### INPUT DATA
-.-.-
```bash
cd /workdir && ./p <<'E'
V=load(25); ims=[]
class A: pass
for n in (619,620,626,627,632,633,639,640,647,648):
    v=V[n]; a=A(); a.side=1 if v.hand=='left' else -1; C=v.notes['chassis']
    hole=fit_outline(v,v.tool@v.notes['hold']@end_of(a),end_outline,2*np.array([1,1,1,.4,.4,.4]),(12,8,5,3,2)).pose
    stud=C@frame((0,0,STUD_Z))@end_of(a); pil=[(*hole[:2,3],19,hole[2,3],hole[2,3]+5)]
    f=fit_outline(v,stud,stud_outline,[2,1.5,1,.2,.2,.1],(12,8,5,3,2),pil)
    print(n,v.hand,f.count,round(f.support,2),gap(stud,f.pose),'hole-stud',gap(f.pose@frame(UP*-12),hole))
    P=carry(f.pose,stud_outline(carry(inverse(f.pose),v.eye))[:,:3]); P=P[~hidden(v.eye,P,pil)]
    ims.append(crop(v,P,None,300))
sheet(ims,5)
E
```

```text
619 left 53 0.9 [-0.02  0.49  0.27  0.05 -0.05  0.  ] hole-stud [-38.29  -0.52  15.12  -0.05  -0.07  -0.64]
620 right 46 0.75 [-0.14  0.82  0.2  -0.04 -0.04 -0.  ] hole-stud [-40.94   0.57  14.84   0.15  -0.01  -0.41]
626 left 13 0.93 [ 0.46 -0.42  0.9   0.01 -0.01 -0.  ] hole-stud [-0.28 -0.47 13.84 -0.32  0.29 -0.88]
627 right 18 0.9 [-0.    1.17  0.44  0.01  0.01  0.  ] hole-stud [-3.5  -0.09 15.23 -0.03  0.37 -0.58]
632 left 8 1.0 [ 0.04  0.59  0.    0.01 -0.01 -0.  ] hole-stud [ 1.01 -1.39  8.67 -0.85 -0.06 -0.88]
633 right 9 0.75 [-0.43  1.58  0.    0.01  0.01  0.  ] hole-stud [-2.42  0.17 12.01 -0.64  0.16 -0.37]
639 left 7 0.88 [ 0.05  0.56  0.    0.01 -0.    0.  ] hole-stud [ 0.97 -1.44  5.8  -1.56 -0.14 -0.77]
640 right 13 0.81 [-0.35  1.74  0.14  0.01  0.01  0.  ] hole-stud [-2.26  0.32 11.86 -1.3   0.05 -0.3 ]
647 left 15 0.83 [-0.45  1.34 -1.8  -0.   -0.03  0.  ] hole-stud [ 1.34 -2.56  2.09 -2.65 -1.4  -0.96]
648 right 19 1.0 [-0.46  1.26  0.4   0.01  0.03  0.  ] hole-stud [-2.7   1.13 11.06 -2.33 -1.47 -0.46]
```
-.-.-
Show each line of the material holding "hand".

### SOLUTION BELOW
    v=V[n]; a=A(); a.side=1 if v.hand=='left' else -1; C=v.notes['chassis']
    print(n,v.hand,f.count,round(f.support,2),gap(stud,f.pose),'hole-stud',gap(f.pose@frame(UP*-12),hole))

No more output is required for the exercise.